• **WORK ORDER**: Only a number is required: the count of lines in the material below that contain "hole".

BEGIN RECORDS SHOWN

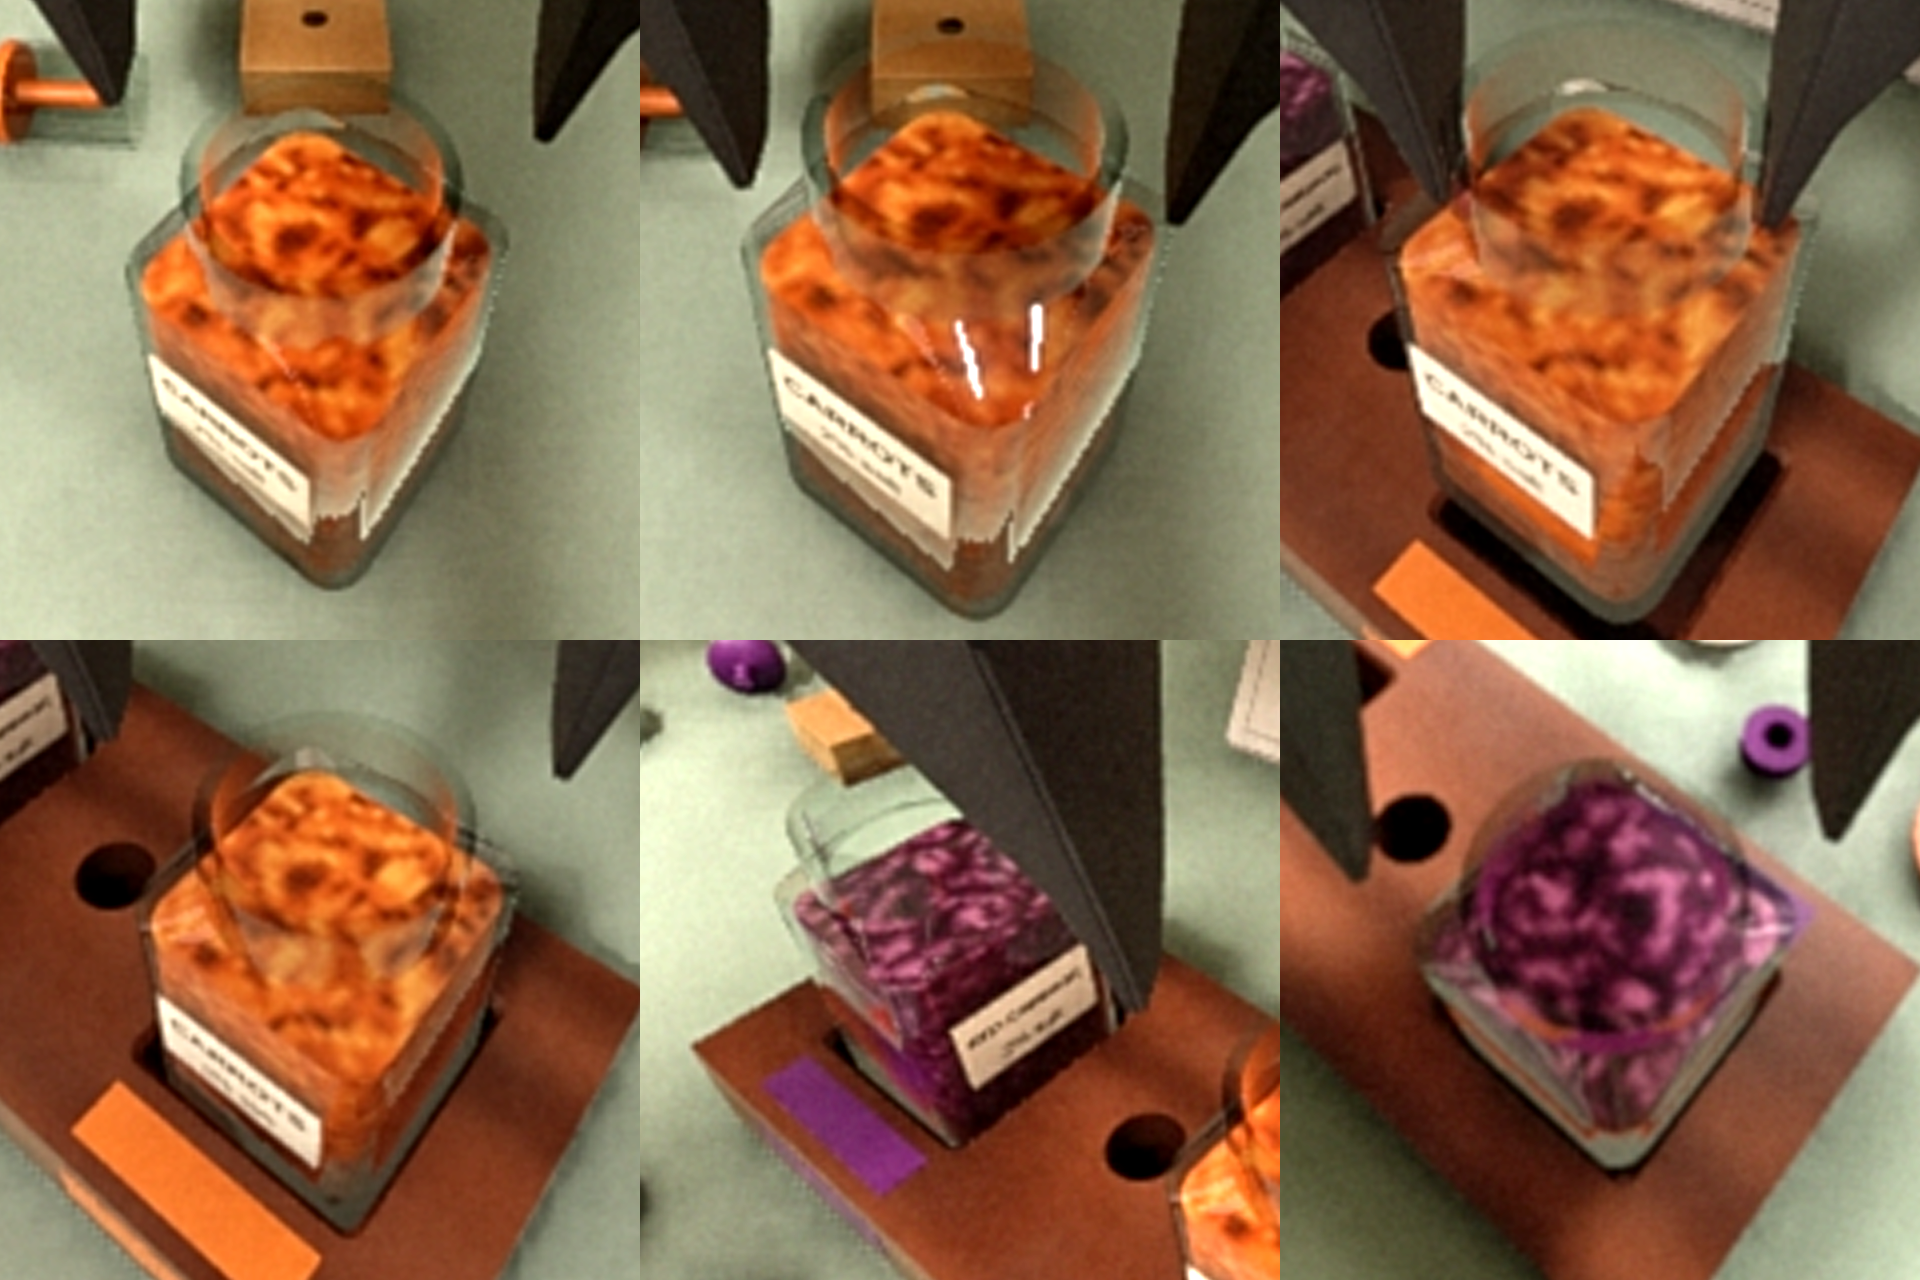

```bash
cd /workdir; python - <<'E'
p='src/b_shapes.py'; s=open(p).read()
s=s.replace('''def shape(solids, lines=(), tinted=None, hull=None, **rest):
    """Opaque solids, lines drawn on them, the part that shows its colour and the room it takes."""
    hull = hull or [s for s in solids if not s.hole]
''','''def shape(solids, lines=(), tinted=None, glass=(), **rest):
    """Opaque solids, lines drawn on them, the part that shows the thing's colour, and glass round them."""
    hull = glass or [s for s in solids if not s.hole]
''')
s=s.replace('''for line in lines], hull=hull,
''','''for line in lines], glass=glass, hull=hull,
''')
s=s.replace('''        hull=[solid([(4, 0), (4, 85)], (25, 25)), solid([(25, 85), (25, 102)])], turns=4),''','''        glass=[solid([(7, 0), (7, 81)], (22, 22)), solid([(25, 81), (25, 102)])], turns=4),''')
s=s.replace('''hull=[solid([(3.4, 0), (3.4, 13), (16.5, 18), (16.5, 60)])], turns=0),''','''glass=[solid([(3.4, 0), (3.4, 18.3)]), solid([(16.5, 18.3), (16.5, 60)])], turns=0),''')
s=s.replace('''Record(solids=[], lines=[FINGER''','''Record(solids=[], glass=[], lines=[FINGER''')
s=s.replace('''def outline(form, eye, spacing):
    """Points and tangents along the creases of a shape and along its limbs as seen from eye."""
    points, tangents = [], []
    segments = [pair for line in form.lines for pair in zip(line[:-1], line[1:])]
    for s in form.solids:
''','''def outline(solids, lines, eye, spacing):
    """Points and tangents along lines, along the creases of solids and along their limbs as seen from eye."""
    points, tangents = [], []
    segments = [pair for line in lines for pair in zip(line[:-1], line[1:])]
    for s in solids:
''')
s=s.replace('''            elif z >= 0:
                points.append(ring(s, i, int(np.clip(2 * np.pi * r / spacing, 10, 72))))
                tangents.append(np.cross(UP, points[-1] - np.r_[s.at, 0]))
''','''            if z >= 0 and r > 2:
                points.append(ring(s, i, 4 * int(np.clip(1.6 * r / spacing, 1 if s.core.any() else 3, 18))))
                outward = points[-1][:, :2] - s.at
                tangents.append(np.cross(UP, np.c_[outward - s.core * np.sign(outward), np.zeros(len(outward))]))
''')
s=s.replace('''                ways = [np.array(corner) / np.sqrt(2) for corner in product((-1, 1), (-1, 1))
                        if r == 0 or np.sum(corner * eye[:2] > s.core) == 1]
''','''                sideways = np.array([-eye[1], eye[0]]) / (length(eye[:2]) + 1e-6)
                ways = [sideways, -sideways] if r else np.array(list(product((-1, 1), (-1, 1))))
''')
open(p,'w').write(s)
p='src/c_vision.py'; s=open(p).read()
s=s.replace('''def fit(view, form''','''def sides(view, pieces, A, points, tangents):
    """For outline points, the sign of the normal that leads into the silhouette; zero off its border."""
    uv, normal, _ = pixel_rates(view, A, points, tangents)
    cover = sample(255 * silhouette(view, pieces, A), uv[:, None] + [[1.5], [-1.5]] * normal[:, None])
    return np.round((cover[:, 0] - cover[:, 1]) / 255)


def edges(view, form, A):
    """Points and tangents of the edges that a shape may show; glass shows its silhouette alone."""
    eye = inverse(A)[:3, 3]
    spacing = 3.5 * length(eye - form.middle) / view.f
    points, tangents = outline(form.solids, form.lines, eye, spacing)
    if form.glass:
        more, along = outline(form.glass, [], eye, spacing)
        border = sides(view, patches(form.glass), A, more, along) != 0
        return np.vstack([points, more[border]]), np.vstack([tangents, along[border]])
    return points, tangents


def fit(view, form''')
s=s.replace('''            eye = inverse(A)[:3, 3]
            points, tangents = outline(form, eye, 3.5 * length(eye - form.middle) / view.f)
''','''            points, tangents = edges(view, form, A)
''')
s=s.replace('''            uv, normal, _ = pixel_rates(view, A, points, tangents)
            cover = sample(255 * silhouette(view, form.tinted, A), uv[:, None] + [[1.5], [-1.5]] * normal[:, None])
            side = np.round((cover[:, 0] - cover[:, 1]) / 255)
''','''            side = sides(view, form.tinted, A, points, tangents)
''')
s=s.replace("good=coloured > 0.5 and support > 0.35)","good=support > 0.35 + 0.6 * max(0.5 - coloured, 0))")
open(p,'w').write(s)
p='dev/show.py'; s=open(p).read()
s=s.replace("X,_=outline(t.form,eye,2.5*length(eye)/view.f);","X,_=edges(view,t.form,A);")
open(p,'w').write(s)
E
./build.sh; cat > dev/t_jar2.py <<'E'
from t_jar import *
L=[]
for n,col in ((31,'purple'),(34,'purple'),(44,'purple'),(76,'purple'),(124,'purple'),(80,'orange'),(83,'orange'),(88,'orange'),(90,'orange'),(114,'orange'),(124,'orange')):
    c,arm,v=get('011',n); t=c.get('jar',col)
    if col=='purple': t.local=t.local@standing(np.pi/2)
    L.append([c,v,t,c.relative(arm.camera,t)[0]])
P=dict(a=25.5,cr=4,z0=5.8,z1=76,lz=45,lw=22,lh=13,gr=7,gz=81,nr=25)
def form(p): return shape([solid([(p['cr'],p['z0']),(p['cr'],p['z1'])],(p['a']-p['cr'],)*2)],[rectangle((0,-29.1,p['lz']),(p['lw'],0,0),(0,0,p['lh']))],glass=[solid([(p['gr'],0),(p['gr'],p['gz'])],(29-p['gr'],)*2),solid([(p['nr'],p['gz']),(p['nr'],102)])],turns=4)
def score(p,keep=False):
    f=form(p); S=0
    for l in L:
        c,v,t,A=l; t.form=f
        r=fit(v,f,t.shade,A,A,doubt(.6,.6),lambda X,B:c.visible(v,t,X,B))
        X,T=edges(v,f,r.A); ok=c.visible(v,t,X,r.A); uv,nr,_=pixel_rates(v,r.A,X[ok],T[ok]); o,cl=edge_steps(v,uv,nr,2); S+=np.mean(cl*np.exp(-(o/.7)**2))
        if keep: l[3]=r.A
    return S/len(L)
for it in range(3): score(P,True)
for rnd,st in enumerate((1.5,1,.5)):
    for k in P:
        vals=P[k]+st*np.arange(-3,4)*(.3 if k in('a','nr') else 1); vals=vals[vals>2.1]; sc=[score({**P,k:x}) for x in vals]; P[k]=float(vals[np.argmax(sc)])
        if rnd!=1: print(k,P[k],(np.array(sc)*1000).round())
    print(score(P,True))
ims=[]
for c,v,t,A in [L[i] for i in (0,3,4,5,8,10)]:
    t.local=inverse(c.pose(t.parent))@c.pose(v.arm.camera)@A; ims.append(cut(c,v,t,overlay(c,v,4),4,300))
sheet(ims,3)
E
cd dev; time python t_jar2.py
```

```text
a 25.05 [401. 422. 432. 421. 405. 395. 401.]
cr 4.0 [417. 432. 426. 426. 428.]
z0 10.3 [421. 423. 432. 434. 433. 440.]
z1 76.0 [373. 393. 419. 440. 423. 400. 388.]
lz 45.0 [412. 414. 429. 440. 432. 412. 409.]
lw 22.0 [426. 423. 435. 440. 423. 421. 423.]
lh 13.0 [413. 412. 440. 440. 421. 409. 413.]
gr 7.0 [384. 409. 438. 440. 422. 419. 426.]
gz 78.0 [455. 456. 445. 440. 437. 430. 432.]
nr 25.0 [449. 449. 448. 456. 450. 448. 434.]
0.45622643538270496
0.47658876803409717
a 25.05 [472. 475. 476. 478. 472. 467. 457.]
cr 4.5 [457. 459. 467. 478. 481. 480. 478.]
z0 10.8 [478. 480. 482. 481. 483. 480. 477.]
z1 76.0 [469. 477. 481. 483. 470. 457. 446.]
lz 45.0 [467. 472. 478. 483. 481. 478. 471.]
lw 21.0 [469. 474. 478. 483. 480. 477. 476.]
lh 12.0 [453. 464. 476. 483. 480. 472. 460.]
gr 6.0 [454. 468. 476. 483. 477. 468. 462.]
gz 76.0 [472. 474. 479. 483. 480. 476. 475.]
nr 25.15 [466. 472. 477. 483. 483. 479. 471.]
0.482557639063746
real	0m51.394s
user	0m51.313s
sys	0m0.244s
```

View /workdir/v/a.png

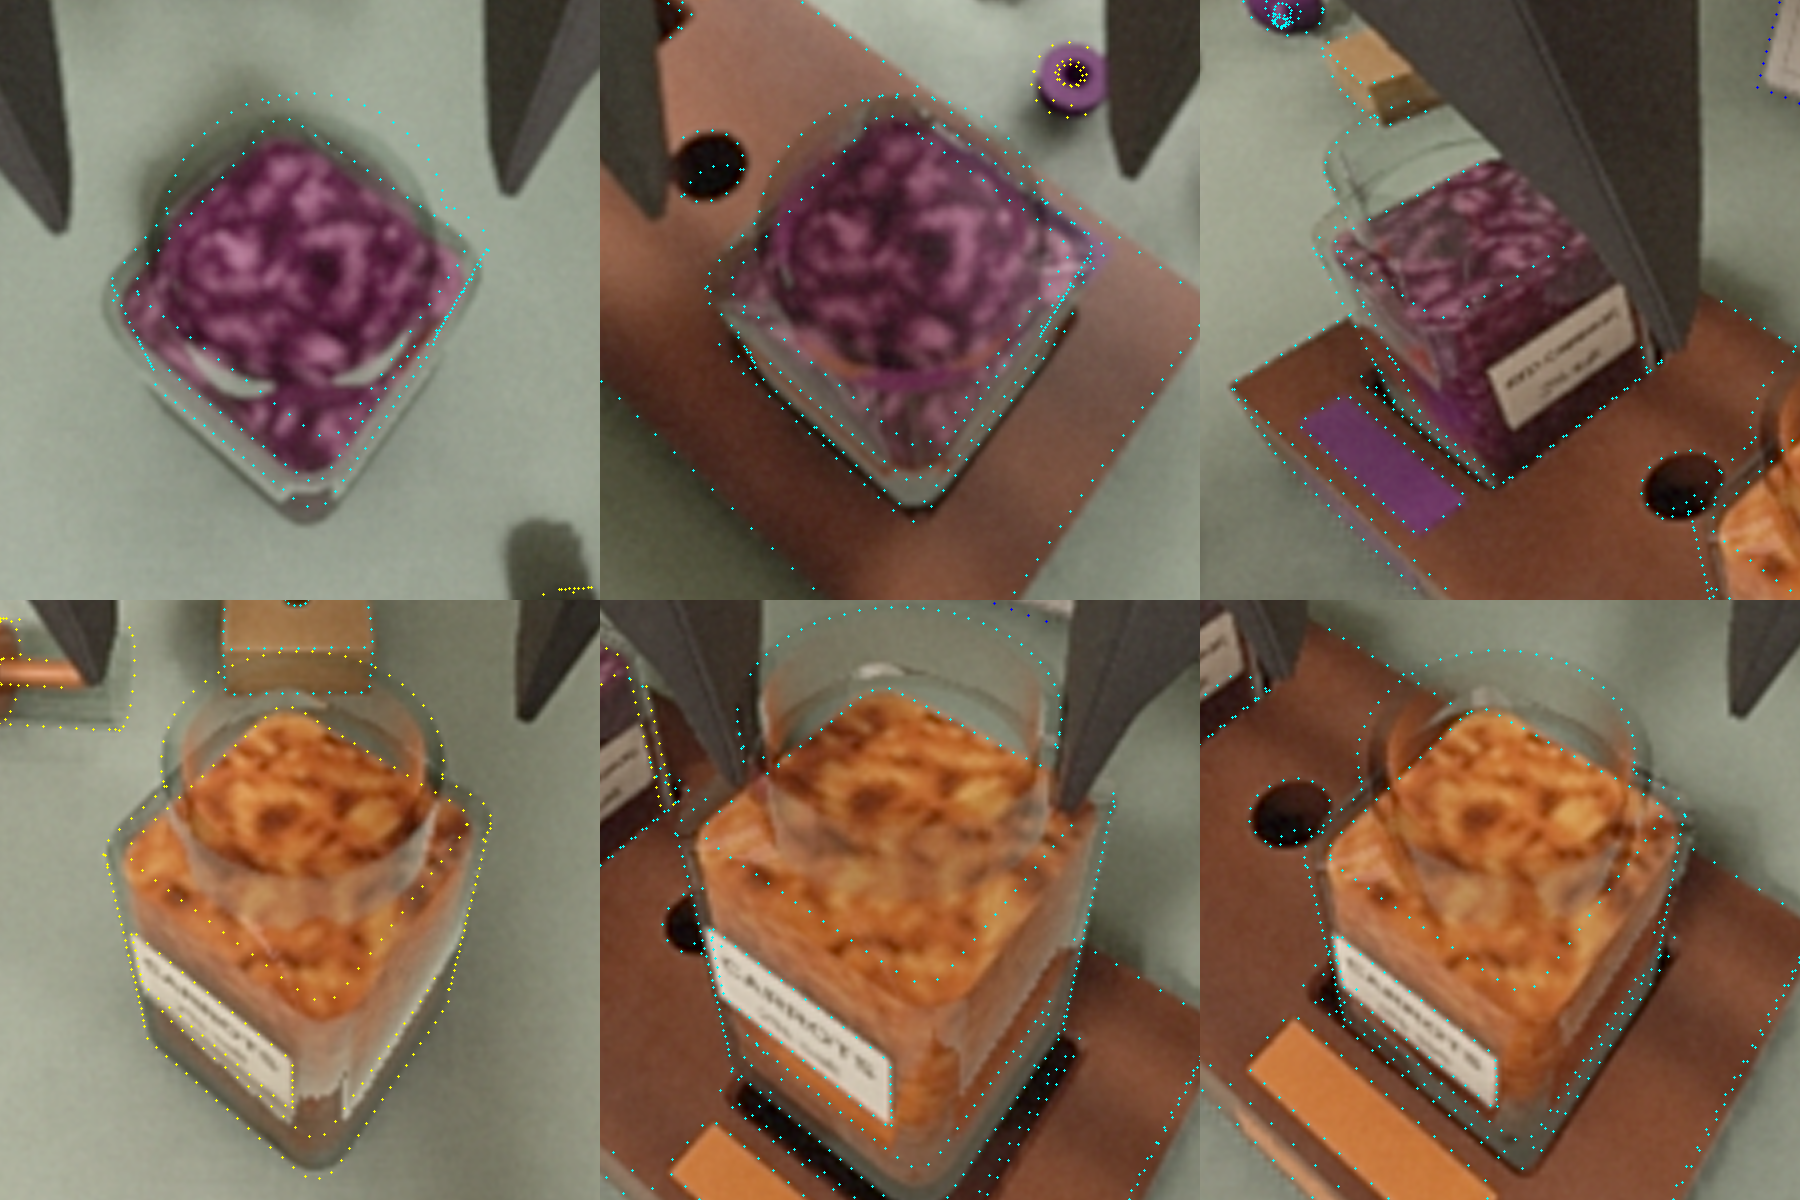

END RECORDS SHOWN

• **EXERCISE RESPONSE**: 2